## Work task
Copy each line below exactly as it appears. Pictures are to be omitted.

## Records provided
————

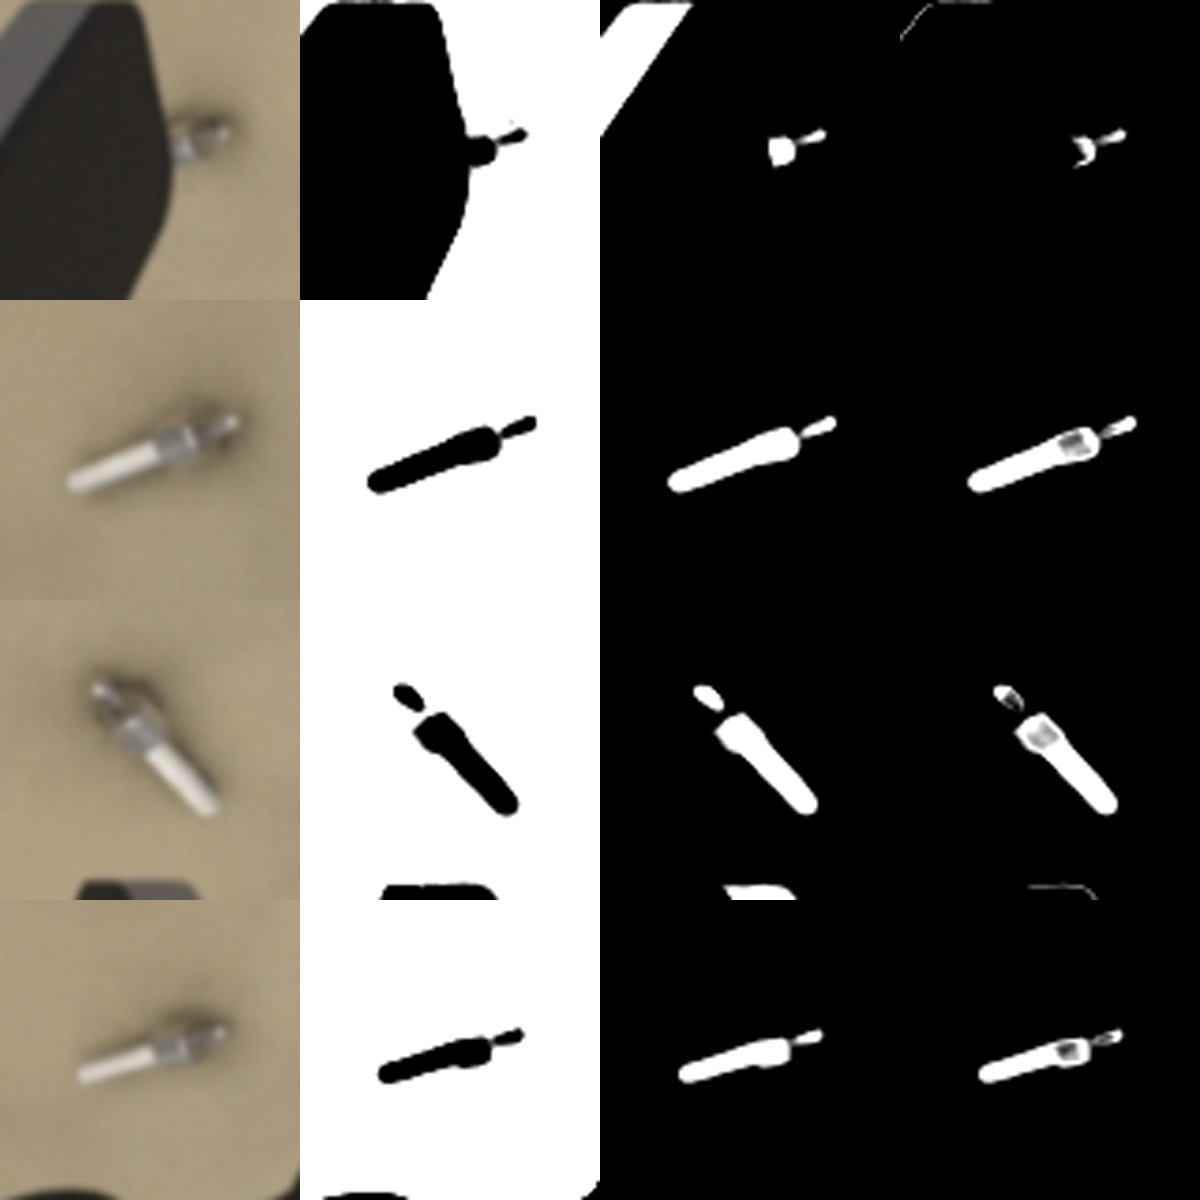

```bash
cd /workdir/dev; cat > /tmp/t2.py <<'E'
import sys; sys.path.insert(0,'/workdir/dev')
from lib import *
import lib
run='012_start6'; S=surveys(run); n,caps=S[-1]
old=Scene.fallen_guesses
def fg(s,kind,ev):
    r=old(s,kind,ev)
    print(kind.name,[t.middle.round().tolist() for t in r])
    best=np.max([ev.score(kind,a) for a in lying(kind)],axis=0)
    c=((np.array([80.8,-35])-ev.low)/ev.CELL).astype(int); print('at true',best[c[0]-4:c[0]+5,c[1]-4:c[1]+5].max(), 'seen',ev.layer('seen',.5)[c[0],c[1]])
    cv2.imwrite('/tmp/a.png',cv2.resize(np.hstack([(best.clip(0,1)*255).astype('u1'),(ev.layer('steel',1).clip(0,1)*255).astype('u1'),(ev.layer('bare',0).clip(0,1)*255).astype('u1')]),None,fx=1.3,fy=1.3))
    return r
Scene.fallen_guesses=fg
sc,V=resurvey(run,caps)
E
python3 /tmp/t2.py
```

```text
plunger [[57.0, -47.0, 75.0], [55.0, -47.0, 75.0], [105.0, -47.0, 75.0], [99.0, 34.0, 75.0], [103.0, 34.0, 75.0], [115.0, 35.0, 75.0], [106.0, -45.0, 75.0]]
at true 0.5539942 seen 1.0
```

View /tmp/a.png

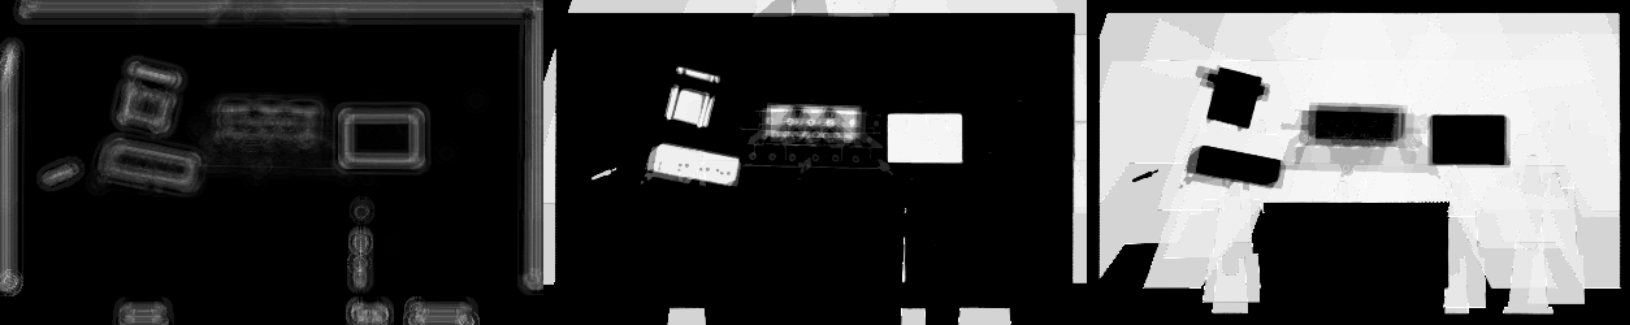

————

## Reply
```bash
cd /workdir/dev; cat > /tmp/t2.py <<'E'
import sys; sys.path.insert(0,'/workdir/dev')
from lib import *
import lib
run='012_start6'; S=surveys(run); n,caps=S[-1]
old=Scene.fallen_guesses
def fg(s,kind,ev):
    r=old(s,kind,ev)
    print(kind.name,[t.middle.round().tolist() for t in r])
    best=np.max([ev.score(kind,a) for a in lying(kind)],axis=0)
    c=((np.array([80.8,-35])-ev.low)/ev.CELL).astype(int); print('at true',best[c[0]-4:c[0]+5,c[1]-4:c[1]+5].max(), 'seen',ev.layer('seen',.5)[c[0],c[1]])
    cv2.imwrite('/tmp/a.png',cv2.resize(np.hstack([(best.clip(0,1)*255).astype('u1'),(ev.layer('steel',1).clip(0,1)*255).astype('u1'),(ev.layer('bare',0).clip(0,1)*255).astype('u1')]),None,fx=1.3,fy=1.3))
    return r
Scene.fallen_guesses=fg
sc,V=resurvey(run,caps)
E
python3 /tmp/t2.py
```

```text
plunger [[57.0, -47.0, 75.0], [55.0, -47.0, 75.0], [105.0, -47.0, 75.0], [99.0, 34.0, 75.0], [103.0, 34.0, 75.0], [115.0, 35.0, 75.0], [106.0, -45.0, 75.0]]
at true 0.5539942 seen 1.0
```

View /tmp/a.png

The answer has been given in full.